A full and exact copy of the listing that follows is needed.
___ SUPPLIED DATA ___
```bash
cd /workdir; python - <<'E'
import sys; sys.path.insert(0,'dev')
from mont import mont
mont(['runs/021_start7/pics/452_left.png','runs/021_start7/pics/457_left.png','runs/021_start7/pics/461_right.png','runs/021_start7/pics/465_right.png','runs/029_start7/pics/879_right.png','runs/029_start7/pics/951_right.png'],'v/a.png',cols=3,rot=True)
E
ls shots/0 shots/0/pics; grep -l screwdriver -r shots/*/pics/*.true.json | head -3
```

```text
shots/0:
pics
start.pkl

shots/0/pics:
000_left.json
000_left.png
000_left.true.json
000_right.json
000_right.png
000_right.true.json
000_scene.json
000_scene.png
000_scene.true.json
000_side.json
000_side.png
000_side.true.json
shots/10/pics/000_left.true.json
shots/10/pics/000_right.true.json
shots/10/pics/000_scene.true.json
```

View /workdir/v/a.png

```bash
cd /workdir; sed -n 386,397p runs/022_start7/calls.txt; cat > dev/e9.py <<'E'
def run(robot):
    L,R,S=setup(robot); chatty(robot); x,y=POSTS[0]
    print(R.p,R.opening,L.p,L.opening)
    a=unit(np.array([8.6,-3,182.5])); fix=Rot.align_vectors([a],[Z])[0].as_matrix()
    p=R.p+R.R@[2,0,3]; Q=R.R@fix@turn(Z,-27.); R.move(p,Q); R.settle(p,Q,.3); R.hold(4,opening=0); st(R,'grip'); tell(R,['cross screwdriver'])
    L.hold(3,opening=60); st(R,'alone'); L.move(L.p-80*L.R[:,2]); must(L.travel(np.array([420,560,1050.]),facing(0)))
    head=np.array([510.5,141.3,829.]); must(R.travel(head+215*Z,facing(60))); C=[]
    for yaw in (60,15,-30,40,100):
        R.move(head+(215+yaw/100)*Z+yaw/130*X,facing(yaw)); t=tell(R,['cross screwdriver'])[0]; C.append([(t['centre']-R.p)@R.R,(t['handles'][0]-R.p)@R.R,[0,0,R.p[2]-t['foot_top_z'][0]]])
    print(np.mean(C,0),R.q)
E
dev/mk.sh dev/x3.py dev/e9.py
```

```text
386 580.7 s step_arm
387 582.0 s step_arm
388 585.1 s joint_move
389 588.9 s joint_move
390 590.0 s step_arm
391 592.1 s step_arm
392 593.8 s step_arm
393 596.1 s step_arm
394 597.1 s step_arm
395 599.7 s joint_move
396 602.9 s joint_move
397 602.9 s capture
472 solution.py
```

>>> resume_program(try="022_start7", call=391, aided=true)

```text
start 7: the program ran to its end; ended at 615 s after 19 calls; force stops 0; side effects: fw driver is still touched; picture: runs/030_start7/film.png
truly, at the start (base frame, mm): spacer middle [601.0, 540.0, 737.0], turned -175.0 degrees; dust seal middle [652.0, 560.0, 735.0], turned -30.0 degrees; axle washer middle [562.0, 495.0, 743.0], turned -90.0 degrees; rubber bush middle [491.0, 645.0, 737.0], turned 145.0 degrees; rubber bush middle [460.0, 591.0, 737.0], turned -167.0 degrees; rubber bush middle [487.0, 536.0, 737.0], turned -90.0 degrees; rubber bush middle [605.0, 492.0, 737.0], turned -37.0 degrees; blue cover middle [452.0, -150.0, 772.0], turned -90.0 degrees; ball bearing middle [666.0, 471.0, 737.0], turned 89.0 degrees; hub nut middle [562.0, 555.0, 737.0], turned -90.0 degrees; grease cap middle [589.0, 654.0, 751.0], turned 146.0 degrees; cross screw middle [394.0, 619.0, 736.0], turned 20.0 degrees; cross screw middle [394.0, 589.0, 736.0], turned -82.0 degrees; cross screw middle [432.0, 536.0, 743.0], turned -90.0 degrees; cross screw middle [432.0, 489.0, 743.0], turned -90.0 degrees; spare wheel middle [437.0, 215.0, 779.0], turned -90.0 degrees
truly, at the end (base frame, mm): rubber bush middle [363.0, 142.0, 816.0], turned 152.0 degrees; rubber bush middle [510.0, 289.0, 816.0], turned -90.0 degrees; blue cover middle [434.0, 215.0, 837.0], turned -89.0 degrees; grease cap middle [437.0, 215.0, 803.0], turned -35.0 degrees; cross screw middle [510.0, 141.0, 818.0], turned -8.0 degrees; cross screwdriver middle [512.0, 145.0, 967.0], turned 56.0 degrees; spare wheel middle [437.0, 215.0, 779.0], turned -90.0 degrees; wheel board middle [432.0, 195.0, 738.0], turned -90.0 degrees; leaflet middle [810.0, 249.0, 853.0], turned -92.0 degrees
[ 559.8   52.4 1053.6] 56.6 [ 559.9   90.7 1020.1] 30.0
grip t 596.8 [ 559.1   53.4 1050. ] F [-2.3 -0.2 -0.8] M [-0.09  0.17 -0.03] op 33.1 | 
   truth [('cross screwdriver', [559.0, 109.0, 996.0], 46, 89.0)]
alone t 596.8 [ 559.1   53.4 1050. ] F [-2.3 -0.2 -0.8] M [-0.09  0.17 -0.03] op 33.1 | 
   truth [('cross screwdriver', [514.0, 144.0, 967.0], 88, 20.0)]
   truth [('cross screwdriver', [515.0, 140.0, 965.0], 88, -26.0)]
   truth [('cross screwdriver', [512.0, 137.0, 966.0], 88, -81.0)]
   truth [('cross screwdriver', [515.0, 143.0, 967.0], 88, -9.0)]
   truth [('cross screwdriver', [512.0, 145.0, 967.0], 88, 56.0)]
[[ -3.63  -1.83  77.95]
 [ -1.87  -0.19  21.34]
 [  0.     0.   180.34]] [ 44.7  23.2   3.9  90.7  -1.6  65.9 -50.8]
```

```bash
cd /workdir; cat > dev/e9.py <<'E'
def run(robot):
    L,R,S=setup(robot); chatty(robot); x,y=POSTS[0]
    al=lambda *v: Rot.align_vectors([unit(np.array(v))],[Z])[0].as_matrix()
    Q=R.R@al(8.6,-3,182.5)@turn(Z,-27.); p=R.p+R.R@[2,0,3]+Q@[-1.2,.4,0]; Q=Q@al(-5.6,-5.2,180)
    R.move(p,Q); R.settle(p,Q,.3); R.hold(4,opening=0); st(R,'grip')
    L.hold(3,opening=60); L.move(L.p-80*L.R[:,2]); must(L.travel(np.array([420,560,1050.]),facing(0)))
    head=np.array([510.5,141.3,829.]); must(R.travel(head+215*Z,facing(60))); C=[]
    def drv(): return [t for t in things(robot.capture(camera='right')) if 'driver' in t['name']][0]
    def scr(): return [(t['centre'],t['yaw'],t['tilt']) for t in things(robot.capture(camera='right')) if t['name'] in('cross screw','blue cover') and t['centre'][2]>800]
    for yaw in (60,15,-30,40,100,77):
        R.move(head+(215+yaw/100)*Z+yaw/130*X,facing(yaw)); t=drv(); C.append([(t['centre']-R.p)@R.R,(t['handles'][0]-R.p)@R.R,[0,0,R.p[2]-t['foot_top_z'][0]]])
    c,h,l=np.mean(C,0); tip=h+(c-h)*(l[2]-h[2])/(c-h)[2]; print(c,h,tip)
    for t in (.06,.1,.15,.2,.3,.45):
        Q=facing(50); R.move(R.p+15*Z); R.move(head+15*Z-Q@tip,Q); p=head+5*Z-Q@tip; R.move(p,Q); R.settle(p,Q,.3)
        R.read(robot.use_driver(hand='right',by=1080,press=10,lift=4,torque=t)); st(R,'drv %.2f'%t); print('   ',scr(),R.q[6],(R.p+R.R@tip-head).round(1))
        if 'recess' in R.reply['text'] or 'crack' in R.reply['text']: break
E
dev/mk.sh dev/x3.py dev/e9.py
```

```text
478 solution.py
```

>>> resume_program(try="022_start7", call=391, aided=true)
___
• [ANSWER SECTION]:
```bash
cd /workdir; python - <<'E'
import sys; sys.path.insert(0,'dev')
from mont import mont
mont(['runs/021_start7/pics/452_left.png','runs/021_start7/pics/457_left.png','runs/021_start7/pics/461_right.png','runs/021_start7/pics/465_right.png','runs/029_start7/pics/879_right.png','runs/029_start7/pics/951_right.png'],'v/a.png',cols=3,rot=True)
E
ls shots/0 shots/0/pics; grep -l screwdriver -r shots/*/pics/*.true.json | head -3
```

```text
shots/0:
pics
start.pkl

shots/0/pics:
000_left.json
000_left.png
000_left.true.json
000_right.json
000_right.png
000_right.true.json
000_scene.json
000_scene.png
000_scene.true.json
000_side.json
000_side.png
000_side.true.json
shots/10/pics/000_left.true.json
shots/10/pics/000_right.true.json
shots/10/pics/000_scene.true.json
```

View /workdir/v/a.png

```bash
cd /workdir; sed -n 386,397p runs/022_start7/calls.txt; cat > dev/e9.py <<'E'
def run(robot):
    L,R,S=setup(robot); chatty(robot); x,y=POSTS[0]
    print(R.p,R.opening,L.p,L.opening)
    a=unit(np.array([8.6,-3,182.5])); fix=Rot.align_vectors([a],[Z])[0].as_matrix()
    p=R.p+R.R@[2,0,3]; Q=R.R@fix@turn(Z,-27.); R.move(p,Q); R.settle(p,Q,.3); R.hold(4,opening=0); st(R,'grip'); tell(R,['cross screwdriver'])
    L.hold(3,opening=60); st(R,'alone'); L.move(L.p-80*L.R[:,2]); must(L.travel(np.array([420,560,1050.]),facing(0)))
    head=np.array([510.5,141.3,829.]); must(R.travel(head+215*Z,facing(60))); C=[]
    for yaw in (60,15,-30,40,100):
        R.move(head+(215+yaw/100)*Z+yaw/130*X,facing(yaw)); t=tell(R,['cross screwdriver'])[0]; C.append([(t['centre']-R.p)@R.R,(t['handles'][0]-R.p)@R.R,[0,0,R.p[2]-t['foot_top_z'][0]]])
    print(np.mean(C,0),R.q)
E
dev/mk.sh dev/x3.py dev/e9.py
```

```text
386 580.7 s step_arm
387 582.0 s step_arm
388 585.1 s joint_move
389 588.9 s joint_move
390 590.0 s step_arm
391 592.1 s step_arm
392 593.8 s step_arm
393 596.1 s step_arm
394 597.1 s step_arm
395 599.7 s joint_move
396 602.9 s joint_move
397 602.9 s capture
472 solution.py
```

>>> resume_program(try="022_start7", call=391, aided=true)

```text
start 7: the program ran to its end; ended at 615 s after 19 calls; force stops 0; side effects: fw driver is still touched; picture: runs/030_start7/film.png
truly, at the start (base frame, mm): spacer middle [601.0, 540.0, 737.0], turned -175.0 degrees; dust seal middle [652.0, 560.0, 735.0], turned -30.0 degrees; axle washer middle [562.0, 495.0, 743.0], turned -90.0 degrees; rubber bush middle [491.0, 645.0, 737.0], turned 145.0 degrees; rubber bush middle [460.0, 591.0, 737.0], turned -167.0 degrees; rubber bush middle [487.0, 536.0, 737.0], turned -90.0 degrees; rubber bush middle [605.0, 492.0, 737.0], turned -37.0 degrees; blue cover middle [452.0, -150.0, 772.0], turned -90.0 degrees; ball bearing middle [666.0, 471.0, 737.0], turned 89.0 degrees; hub nut middle [562.0, 555.0, 737.0], turned -90.0 degrees; grease cap middle [589.0, 654.0, 751.0], turned 146.0 degrees; cross screw middle [394.0, 619.0, 736.0], turned 20.0 degrees; cross screw middle [394.0, 589.0, 736.0], turned -82.0 degrees; cross screw middle [432.0, 536.0, 743.0], turned -90.0 degrees; cross screw middle [432.0, 489.0, 743.0], turned -90.0 degrees; spare wheel middle [437.0, 215.0, 779.0], turned -90.0 degrees
truly, at the end (base frame, mm): rubber bush middle [363.0, 142.0, 816.0], turned 152.0 degrees; rubber bush middle [510.0, 289.0, 816.0], turned -90.0 degrees; blue cover middle [434.0, 215.0, 837.0], turned -89.0 degrees; grease cap middle [437.0, 215.0, 803.0], turned -35.0 degrees; cross screw middle [510.0, 141.0, 818.0], turned -8.0 degrees; cross screwdriver middle [512.0, 145.0, 967.0], turned 56.0 degrees; spare wheel middle [437.0, 215.0, 779.0], turned -90.0 degrees; wheel board middle [432.0, 195.0, 738.0], turned -90.0 degrees; leaflet middle [810.0, 249.0, 853.0], turned -92.0 degrees
[ 559.8   52.4 1053.6] 56.6 [ 559.9   90.7 1020.1] 30.0
grip t 596.8 [ 559.1   53.4 1050. ] F [-2.3 -0.2 -0.8] M [-0.09  0.17 -0.03] op 33.1 | 
   truth [('cross screwdriver', [559.0, 109.0, 996.0], 46, 89.0)]
alone t 596.8 [ 559.1   53.4 1050. ] F [-2.3 -0.2 -0.8] M [-0.09  0.17 -0.03] op 33.1 | 
   truth [('cross screwdriver', [514.0, 144.0, 967.0], 88, 20.0)]
   truth [('cross screwdriver', [515.0, 140.0, 965.0], 88, -26.0)]
   truth [('cross screwdriver', [512.0, 137.0, 966.0], 88, -81.0)]
   truth [('cross screwdriver', [515.0, 143.0, 967.0], 88, -9.0)]
   truth [('cross screwdriver', [512.0, 145.0, 967.0], 88, 56.0)]
[[ -3.63  -1.83  77.95]
 [ -1.87  -0.19  21.34]
 [  0.     0.   180.34]] [ 44.7  23.2   3.9  90.7  -1.6  65.9 -50.8]
```

```bash
cd /workdir; cat > dev/e9.py <<'E'
def run(robot):
    L,R,S=setup(robot); chatty(robot); x,y=POSTS[0]
    al=lambda *v: Rot.align_vectors([unit(np.array(v))],[Z])[0].as_matrix()
    Q=R.R@al(8.6,-3,182.5)@turn(Z,-27.); p=R.p+R.R@[2,0,3]+Q@[-1.2,.4,0]; Q=Q@al(-5.6,-5.2,180)
    R.move(p,Q); R.settle(p,Q,.3); R.hold(4,opening=0); st(R,'grip')
    L.hold(3,opening=60); L.move(L.p-80*L.R[:,2]); must(L.travel(np.array([420,560,1050.]),facing(0)))
    head=np.array([510.5,141.3,829.]); must(R.travel(head+215*Z,facing(60))); C=[]
    def drv(): return [t for t in things(robot.capture(camera='right')) if 'driver' in t['name']][0]
    def scr(): return [(t['centre'],t['yaw'],t['tilt']) for t in things(robot.capture(camera='right')) if t['name'] in('cross screw','blue cover') and t['centre'][2]>800]
    for yaw in (60,15,-30,40,100,77):
        R.move(head+(215+yaw/100)*Z+yaw/130*X,facing(yaw)); t=drv(); C.append([(t['centre']-R.p)@R.R,(t['handles'][0]-R.p)@R.R,[0,0,R.p[2]-t['foot_top_z'][0]]])
    c,h,l=np.mean(C,0); tip=h+(c-h)*(l[2]-h[2])/(c-h)[2]; print(c,h,tip)
    for t in (.06,.1,.15,.2,.3,.45):
        Q=facing(50); R.move(R.p+15*Z); R.move(head+15*Z-Q@tip,Q); p=head+5*Z-Q@tip; R.move(p,Q); R.settle(p,Q,.3)
        R.read(robot.use_driver(hand='right',by=1080,press=10,lift=4,torque=t)); st(R,'drv %.2f'%t); print('   ',scr(),R.q[6],(R.p+R.R@tip-head).round(1))
        if 'recess' in R.reply['text'] or 'crack' in R.reply['text']: break
E
dev/mk.sh dev/x3.py dev/e9.py
```

```text
478 solution.py
```

>>> resume_program(try="022_start7", call=391, aided=true)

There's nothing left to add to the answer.